This is a calculus problem in disguise. I'm guessing you're in Precalculus or an introductory calculus class. I'll try to make the definition as painless as possible.
The last time you probably saw the phrase rate of change in mathematics was back in Algebra 1 (or an equivalent) where you were discussing the concept of "slope" with respect to linear equations. In the same vein, this problem is asking for you to find an "average rate of change" by doing the exact same thing as what you did back when you were in Algebra 1.
If you recall, the function for rate of change was:
m = (y2 - y1) / (x2 - x1)
Where you had two points, (x1, y1) and (x2, y2). In this case they're asking for the same exact thing, except our points have now become (x, f(x)) and (x+h, f(x+h))

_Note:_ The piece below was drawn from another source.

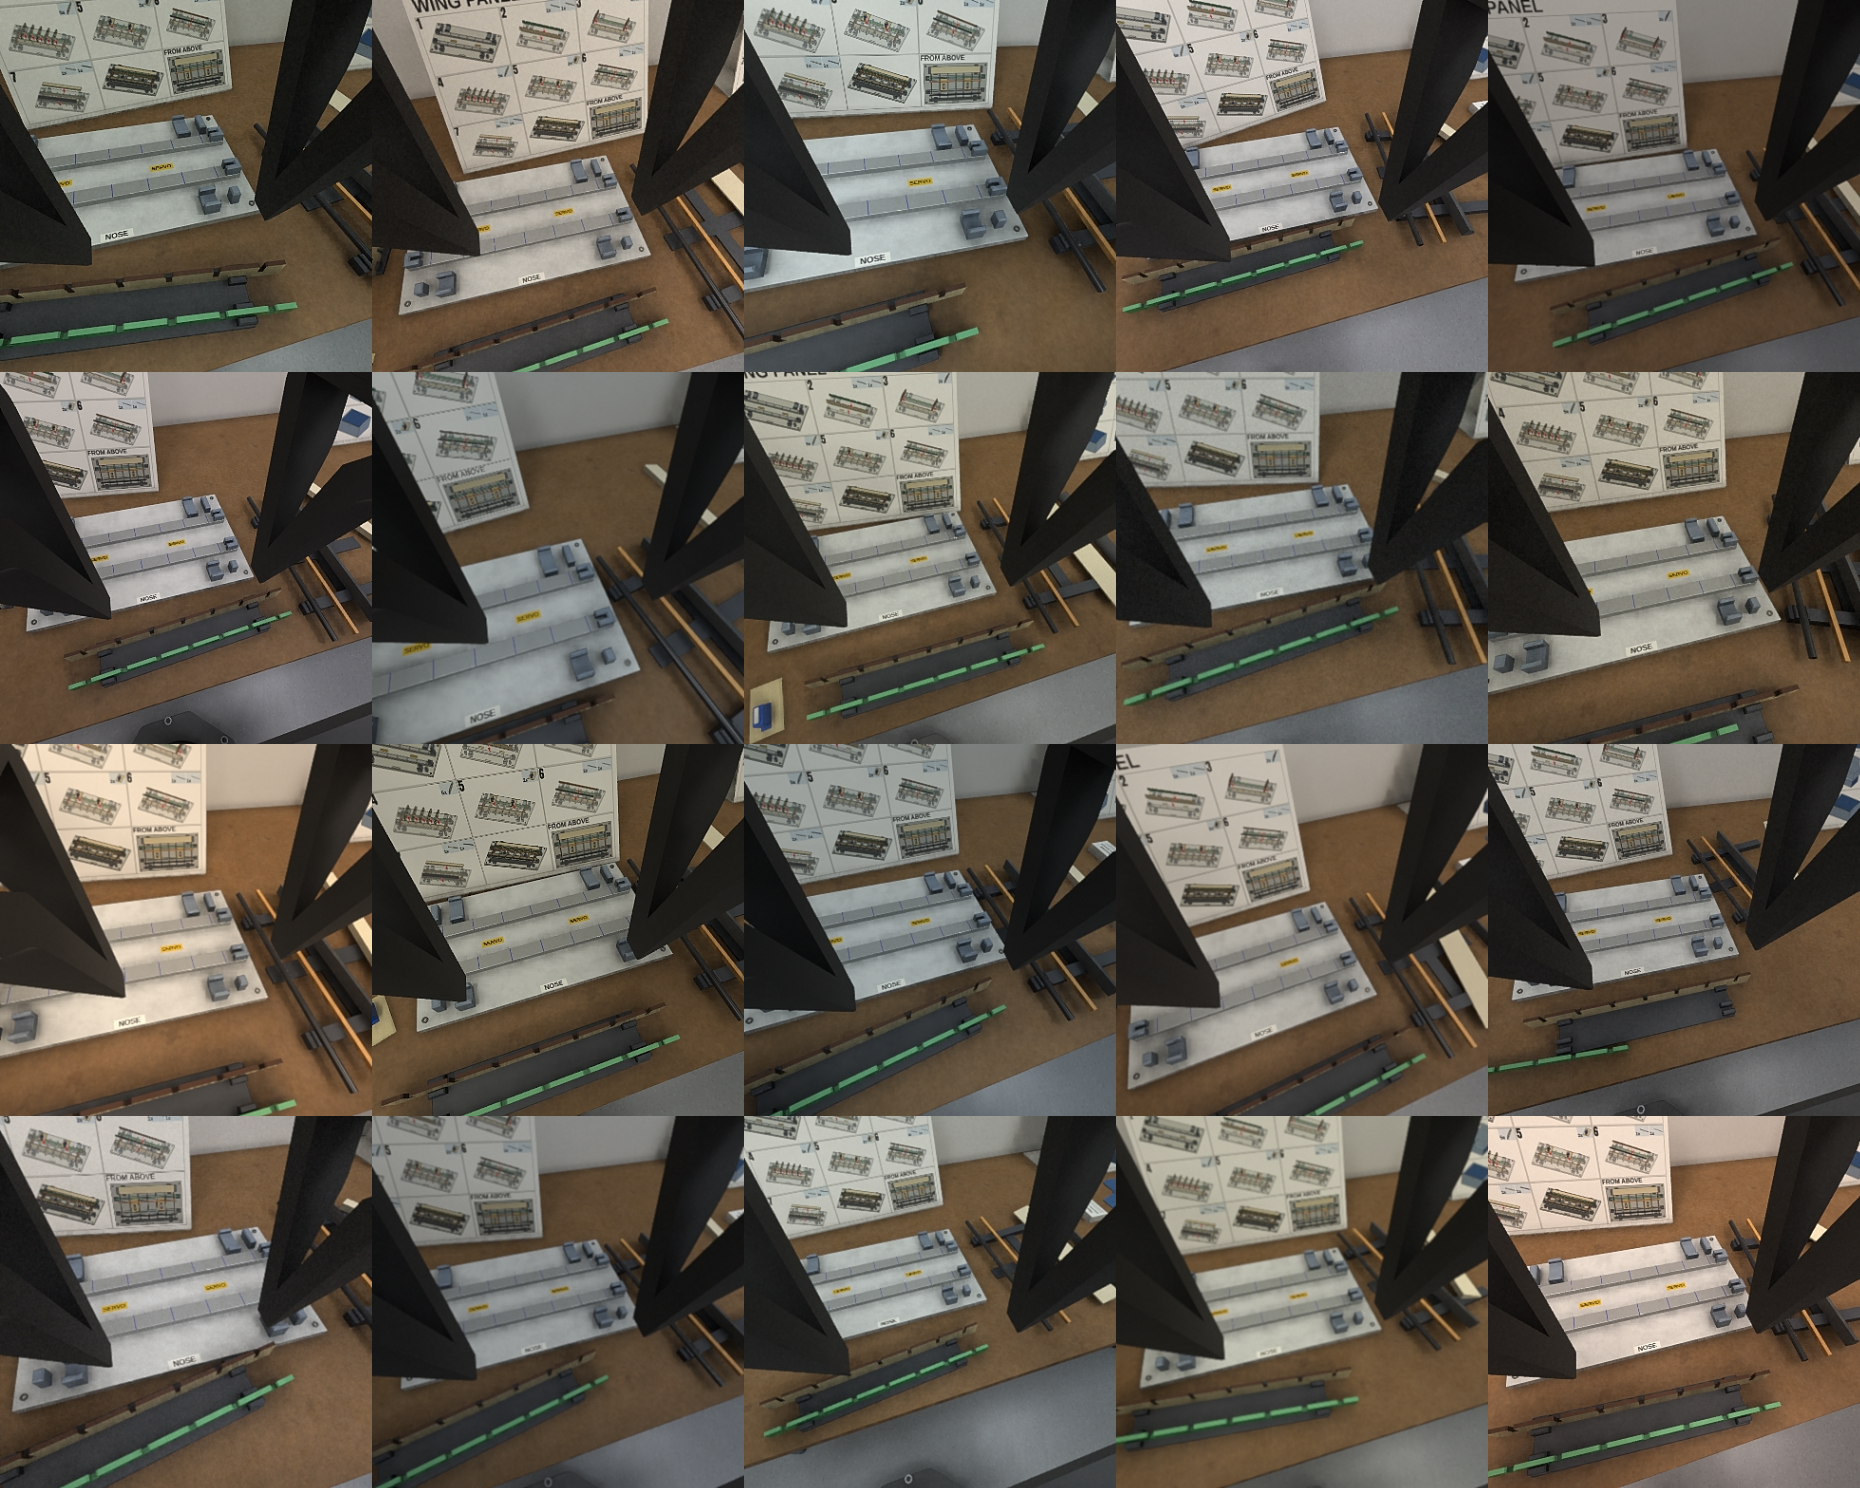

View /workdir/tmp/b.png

So with those substitutions in mind, we get the following slope equation:
m = (f(x+h) - f(x)) / (x+h - x)
I'm going to simplify this now on the bottom of this fraction before I continue the problem further:
m = (f(x+h) - f(x)) / (h)
We now do a substitution of x+h into f(x) and x into f(x)
f(x+h) = 2(x+h)^2 + 1 and f(x) = 2(x)^2 + 1
m = (2(x+h)^2 + 1 - (2(x)^2 + 1)) / h
I'm going to drop the 1s in this case, they cancel out
m = (2(x+h)^2 - 2(x^2)) / h
m = (2 * (x^2 + 2xh + h^2) - 2(x^2)) / h
m = (2 * (x^2 + 2xh + h^2 - x^2)) / h
m = (2 * (2xh + h^2)) / h (by the way, here's where you stop if it's not guaranteed that h is not 0)
m = 4x + h
That's your answer. As to why this delves into calculus, here's the long and short of it:
Finding the instantaneous rate of change of a curve is done by performing the algebra as seen above to whatever function you're given, then reducing h to 0 using a limit. Obviously mathematics doesn't like you dividing by zero, but taking the limit as you approach a value of 0 is approaching infitesmal quantities of "h", which allows us to drop it. In the above example, the overall derivative would be dy/dx = 4x.
This is not the last time you will see the limit definition of a derivative, they use this quite often until they eventually feel confident in your algebra abilities to give you the shortcuts.